In its appeal of Klein's order, the city wanted to tailor a gentler restriction of the 2040 Plan rather than throwing it out entirely. Sarff, the assistant city attorney, said rejecting the plan would force the city out of compliance with the Metropolitan Land Planning Act.

She had proposed capping the total units of multifamily housing built on land once zoned for single-family housing at 100,000 — less than the maximum buildout permitted under 2040 yet realistically will never be met at the current rate of construction.

But Perry, the environmental groups' lawyer, is adamant that only an environmental study can determine the density threshold at which point air and water quality begin to degrade. He called the city's predicament "self-inflicted."

The case has riled other environmental organizations, who have denounced the plaintiffs as being NIMBYs in disguise. The Sierra Club, which filed an amicus brief in support of 2040, argued the plan's goals of increasing housing density along transit corridors would reduce carbon emissions by eliminating the need to own a car.

Rep. Michael Howard, DFL-Richfield, accused Smart Growth Minneapolis and Minnesota Citizens for the Protection of Migratory Birds of using "frivolous litigation" to "uphold the status quo of exclusionary housing policies." He urged the Legislature to act swiftly next year to save 2040 by amending the Minnesota Environmental Rights Act.

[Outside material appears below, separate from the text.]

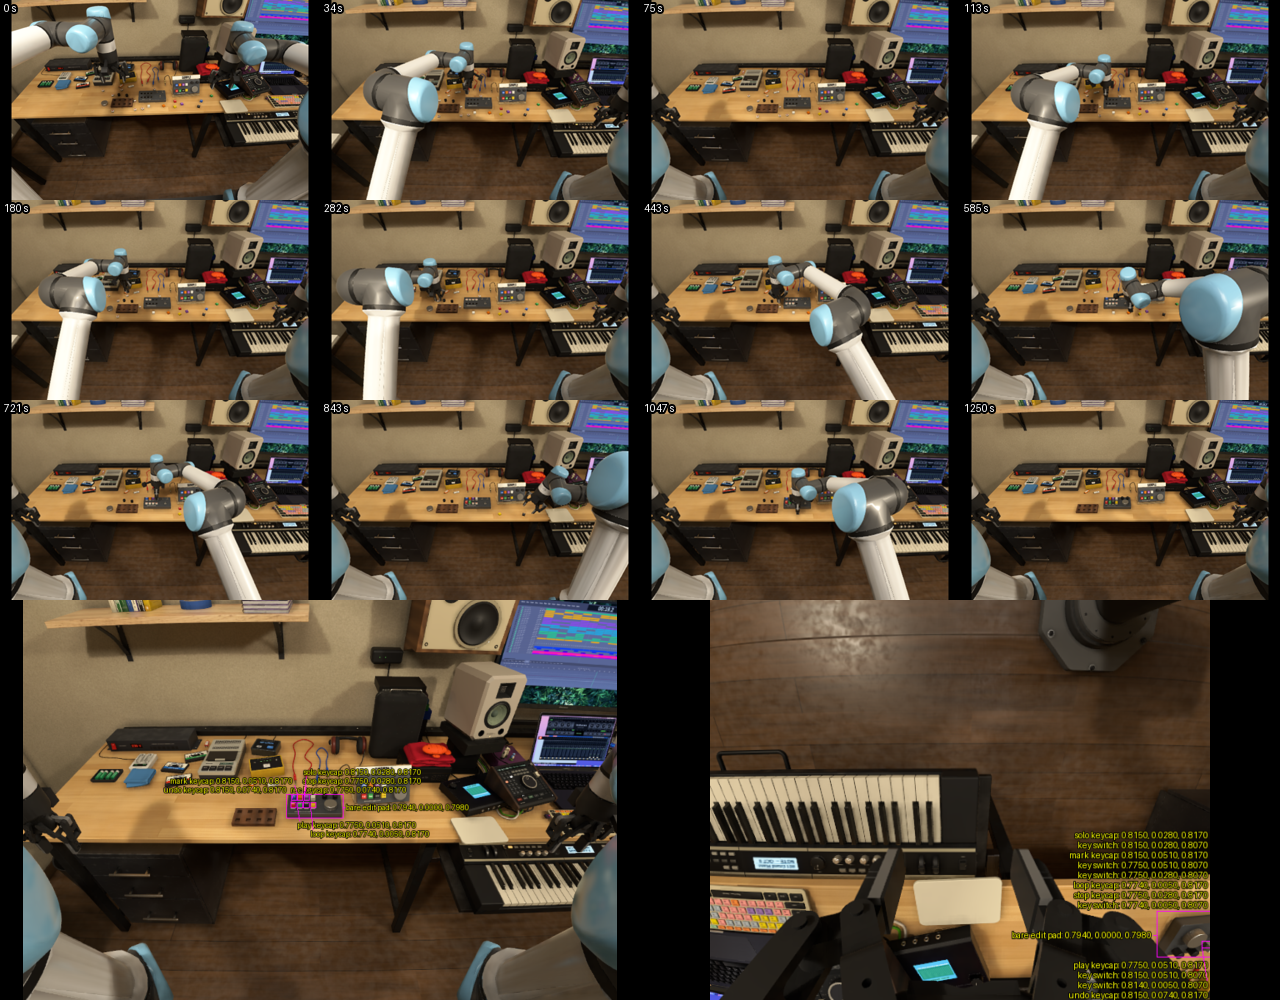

But degrading Minnesota's landmark environmental rights law has drawn opposition from still other environmentalists, such as the Minnesota Center for Environmental Advocacy. The group is urging Minneapolis to prove that 2040 will not harm natural resources "rather than seek an exemption from a bedrock state environmental law."

Rebecca Arons of Smart Growth Minneapolis said despite how some opponents of the 2040 Plan have celebrated their lawsuit, she does not oppose density and supports the plan's premise that walkable cities are a tool for suppressing urban sprawl. Still, she said she wants a robust environmental study of 2040 done the same way that the city of Seattle assesses its comprehensive plan.

"All of the things that you'd want to know about the current state of the city, the number of trees, how often the city floods, where it floods … how would [2040] either exacerbate these problems or solve them, and all of the information goes up transparently for the public to see," Arons said. "This is what we're asking for."